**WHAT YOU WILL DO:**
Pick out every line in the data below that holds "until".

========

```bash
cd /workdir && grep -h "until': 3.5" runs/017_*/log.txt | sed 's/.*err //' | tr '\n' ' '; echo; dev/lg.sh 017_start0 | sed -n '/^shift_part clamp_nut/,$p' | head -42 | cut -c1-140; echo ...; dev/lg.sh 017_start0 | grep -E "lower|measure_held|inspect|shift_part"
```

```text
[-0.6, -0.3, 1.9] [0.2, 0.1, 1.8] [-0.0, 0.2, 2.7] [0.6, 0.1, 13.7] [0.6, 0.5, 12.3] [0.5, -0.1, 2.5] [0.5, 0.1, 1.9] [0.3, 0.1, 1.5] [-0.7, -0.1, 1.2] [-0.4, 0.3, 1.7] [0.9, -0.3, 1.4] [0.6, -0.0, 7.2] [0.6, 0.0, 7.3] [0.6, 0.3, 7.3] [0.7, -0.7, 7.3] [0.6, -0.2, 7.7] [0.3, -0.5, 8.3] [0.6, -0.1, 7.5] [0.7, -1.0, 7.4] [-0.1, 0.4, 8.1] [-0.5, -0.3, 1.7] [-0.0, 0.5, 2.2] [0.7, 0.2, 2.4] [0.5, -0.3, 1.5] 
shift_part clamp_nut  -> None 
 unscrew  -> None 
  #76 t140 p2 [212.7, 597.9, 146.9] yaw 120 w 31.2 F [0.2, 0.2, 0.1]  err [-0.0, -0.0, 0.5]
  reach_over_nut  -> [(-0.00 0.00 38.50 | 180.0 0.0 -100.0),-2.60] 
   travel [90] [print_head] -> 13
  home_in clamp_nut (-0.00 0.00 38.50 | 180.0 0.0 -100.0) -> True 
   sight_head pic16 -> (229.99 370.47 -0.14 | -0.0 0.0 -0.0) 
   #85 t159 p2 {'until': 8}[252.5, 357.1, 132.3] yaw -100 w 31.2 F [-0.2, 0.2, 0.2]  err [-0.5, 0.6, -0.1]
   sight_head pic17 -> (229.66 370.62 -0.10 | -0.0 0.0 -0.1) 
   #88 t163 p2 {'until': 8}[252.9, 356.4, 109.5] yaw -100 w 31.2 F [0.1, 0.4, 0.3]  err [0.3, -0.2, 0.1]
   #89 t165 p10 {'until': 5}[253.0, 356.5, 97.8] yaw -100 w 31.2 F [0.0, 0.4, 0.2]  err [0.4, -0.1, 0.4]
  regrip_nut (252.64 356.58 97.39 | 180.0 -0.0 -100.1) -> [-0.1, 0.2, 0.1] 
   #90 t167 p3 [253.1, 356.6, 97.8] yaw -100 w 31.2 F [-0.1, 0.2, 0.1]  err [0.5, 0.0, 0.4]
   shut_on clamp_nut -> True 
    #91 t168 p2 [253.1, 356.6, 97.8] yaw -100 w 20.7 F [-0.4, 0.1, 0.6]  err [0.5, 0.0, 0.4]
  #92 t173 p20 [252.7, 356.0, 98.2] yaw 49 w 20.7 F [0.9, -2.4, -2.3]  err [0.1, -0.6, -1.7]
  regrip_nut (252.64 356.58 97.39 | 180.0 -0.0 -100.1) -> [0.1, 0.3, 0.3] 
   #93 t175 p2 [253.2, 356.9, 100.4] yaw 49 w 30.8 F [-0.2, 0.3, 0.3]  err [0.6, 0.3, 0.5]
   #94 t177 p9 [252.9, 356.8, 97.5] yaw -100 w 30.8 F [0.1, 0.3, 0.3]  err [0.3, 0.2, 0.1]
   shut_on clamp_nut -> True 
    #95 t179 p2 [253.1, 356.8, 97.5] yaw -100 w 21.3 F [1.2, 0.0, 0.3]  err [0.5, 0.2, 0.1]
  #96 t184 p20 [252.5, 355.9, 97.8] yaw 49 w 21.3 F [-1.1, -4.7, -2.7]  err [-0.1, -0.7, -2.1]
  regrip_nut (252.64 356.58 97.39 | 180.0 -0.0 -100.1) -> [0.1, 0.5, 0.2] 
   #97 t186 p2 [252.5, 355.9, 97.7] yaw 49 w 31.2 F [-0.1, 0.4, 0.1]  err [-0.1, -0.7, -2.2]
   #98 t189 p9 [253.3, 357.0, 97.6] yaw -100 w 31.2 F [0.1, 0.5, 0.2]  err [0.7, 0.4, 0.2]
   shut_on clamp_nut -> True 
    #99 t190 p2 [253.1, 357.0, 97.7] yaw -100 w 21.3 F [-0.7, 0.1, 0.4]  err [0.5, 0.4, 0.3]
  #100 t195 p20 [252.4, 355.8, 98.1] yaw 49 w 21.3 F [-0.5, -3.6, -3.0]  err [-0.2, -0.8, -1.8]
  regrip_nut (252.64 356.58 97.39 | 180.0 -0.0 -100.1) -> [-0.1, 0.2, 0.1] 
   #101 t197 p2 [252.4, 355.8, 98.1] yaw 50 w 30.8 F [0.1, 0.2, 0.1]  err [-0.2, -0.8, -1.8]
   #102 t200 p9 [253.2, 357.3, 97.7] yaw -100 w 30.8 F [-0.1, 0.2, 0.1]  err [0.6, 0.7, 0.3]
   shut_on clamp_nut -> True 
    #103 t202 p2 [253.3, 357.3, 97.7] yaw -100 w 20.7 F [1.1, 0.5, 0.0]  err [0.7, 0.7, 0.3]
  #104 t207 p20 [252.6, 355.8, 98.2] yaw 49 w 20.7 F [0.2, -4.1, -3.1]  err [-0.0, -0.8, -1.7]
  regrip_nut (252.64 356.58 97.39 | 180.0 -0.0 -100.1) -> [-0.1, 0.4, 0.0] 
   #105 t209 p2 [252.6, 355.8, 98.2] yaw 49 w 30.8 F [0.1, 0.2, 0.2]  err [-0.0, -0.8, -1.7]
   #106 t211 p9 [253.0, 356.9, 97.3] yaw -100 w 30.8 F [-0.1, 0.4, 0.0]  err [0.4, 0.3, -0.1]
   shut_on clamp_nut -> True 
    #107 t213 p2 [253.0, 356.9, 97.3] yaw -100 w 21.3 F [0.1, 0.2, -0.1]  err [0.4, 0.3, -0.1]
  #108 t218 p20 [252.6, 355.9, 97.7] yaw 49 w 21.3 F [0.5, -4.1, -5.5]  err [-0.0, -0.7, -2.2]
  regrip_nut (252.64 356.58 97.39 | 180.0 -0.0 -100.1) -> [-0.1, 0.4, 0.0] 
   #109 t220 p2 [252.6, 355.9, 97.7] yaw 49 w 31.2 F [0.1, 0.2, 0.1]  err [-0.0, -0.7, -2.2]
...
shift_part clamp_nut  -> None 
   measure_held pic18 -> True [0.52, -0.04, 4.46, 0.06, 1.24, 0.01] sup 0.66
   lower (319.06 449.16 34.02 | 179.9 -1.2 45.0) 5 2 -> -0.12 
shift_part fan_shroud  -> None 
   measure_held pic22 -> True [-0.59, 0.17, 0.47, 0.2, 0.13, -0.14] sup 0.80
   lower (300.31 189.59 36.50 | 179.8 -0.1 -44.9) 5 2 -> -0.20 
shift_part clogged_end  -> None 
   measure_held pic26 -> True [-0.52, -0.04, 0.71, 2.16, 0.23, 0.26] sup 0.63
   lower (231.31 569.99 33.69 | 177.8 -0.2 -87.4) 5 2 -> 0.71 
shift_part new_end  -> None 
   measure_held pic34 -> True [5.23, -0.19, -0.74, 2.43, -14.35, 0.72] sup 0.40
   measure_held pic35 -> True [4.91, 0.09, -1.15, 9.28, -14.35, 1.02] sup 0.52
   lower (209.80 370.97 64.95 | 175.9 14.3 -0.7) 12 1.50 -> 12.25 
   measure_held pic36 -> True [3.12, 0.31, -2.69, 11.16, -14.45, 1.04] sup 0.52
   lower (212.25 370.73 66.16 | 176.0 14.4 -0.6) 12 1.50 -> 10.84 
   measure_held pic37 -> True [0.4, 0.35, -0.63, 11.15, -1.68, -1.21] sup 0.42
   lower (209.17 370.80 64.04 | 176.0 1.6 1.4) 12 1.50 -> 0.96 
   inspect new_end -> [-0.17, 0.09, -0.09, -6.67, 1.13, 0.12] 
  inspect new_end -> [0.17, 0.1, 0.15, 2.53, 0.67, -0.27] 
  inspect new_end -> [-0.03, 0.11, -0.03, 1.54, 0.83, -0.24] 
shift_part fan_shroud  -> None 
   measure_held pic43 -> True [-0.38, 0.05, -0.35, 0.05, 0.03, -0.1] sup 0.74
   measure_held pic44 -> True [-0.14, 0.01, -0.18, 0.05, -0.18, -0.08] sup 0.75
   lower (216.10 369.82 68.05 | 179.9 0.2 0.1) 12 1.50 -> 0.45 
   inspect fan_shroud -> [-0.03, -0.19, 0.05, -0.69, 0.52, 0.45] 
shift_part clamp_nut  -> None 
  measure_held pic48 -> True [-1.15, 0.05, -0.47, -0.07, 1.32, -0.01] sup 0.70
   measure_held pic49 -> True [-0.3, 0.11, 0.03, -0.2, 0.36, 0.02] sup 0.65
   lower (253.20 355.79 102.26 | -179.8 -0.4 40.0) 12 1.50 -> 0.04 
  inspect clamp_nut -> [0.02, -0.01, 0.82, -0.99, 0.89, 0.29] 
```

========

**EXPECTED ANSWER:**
cd /workdir && grep -h "until': 3.5" runs/017_*/log.txt | sed 's/.*err //' | tr '\n' ' '; echo; dev/lg.sh 017_start0 | sed -n '/^shift_part clamp_nut/,$p' | head -42 | cut -c1-140; echo ...; dev/lg.sh 017_start0 | grep -E "lower|measure_held|inspect|shift_part"
   #85 t159 p2 {'until': 8}[252.5, 357.1, 132.3] yaw -100 w 31.2 F [-0.2, 0.2, 0.2]  err [-0.5, 0.6, -0.1]
   #88 t163 p2 {'until': 8}[252.9, 356.4, 109.5] yaw -100 w 31.2 F [0.1, 0.4, 0.3]  err [0.3, -0.2, 0.1]
   #89 t165 p10 {'until': 5}[253.0, 356.5, 97.8] yaw -100 w 31.2 F [0.0, 0.4, 0.2]  err [0.4, -0.1, 0.4]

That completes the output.